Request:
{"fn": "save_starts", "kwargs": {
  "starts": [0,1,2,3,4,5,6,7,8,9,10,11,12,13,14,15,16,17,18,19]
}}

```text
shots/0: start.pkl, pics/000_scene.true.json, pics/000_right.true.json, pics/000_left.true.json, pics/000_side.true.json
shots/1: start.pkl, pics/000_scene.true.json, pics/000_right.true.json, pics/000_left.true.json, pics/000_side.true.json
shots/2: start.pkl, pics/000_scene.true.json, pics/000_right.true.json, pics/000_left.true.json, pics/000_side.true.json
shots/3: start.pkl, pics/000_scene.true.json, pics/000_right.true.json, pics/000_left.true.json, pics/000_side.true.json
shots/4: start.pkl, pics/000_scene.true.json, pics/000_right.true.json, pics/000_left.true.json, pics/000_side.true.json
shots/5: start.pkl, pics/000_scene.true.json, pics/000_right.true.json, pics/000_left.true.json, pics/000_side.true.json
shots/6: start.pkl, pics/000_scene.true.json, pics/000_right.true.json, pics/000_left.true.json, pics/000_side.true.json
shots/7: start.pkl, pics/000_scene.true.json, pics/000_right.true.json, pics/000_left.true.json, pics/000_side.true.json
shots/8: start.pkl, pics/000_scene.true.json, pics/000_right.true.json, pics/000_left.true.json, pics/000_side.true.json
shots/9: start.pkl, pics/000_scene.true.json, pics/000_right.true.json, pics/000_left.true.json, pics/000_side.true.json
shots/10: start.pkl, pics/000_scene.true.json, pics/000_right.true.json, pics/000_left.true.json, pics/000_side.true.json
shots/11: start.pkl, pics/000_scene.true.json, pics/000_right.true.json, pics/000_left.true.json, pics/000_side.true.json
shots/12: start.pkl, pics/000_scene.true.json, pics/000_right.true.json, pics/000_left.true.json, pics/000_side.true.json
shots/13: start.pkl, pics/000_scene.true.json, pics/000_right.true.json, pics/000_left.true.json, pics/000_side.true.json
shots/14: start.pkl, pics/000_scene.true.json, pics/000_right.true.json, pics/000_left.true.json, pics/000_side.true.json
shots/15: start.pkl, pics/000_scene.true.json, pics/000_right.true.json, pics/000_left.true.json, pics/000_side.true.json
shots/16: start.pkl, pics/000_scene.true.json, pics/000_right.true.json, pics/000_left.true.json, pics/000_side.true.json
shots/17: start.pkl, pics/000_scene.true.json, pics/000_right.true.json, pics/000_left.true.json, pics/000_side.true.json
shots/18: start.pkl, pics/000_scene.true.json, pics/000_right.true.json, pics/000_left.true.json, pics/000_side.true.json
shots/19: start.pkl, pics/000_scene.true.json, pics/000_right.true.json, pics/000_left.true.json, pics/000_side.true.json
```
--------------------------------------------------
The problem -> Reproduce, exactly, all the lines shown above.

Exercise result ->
Request:
{"fn": "save_starts", "kwargs": {
  "starts": [0,1,2,3,4,5,6,7,8,9,10,11,12,13,14,15,16,17,18,19]
}}

```text
shots/0: start.pkl, pics/000_scene.true.json, pics/000_right.true.json, pics/000_left.true.json, pics/000_side.true.json
shots/1: start.pkl, pics/000_scene.true.json, pics/000_right.true.json, pics/000_left.true.json, pics/000_side.true.json
shots/2: start.pkl, pics/000_scene.true.json, pics/000_right.true.json, pics/000_left.true.json, pics/000_side.true.json
shots/3: start.pkl, pics/000_scene.true.json, pics/000_right.true.json, pics/000_left.true.json, pics/000_side.true.json
shots/4: start.pkl, pics/000_scene.true.json, pics/000_right.true.json, pics/000_left.true.json, pics/000_side.true.json
shots/5: start.pkl, pics/000_scene.true.json, pics/000_right.true.json, pics/000_left.true.json, pics/000_side.true.json
shots/6: start.pkl, pics/000_scene.true.json, pics/000_right.true.json, pics/000_left.true.json, pics/000_side.true.json
shots/7: start.pkl, pics/000_scene.true.json, pics/000_right.true.json, pics/000_left.true.json, pics/000_side.true.json
shots/8: start.pkl, pics/000_scene.true.json, pics/000_right.true.json, pics/000_left.true.json, pics/000_side.true.json
shots/9: start.pkl, pics/000_scene.true.json, pics/000_right.true.json, pics/000_left.true.json, pics/000_side.true.json
shots/10: start.pkl, pics/000_scene.true.json, pics/000_right.true.json, pics/000_left.true.json, pics/000_side.true.json
shots/11: start.pkl, pics/000_scene.true.json, pics/000_right.true.json, pics/000_left.true.json, pics/000_side.true.json
shots/12: start.pkl, pics/000_scene.true.json, pics/000_right.true.json, pics/000_left.true.json, pics/000_side.true.json
shots/13: start.pkl, pics/000_scene.true.json, pics/000_right.true.json, pics/000_left.true.json, pics/000_side.true.json
shots/14: start.pkl, pics/000_scene.true.json, pics/000_right.true.json, pics/000_left.true.json, pics/000_side.true.json
shots/15: start.pkl, pics/000_scene.true.json, pics/000_right.true.json, pics/000_left.true.json, pics/000_side.true.json
shots/16: start.pkl, pics/000_scene.true.json, pics/000_right.true.json, pics/000_left.true.json, pics/000_side.true.json
shots/17: start.pkl, pics/000_scene.true.json, pics/000_right.true.json, pics/000_left.true.json, pics/000_side.true.json
shots/18: start.pkl, pics/000_scene.true.json, pics/000_right.true.json, pics/000_left.true.json, pics/000_side.true.json
shots/19: start.pkl, pics/000_scene.true.json, pics/000_right.true.json, pics/000_left.true.json, pics/000_side.true.json
```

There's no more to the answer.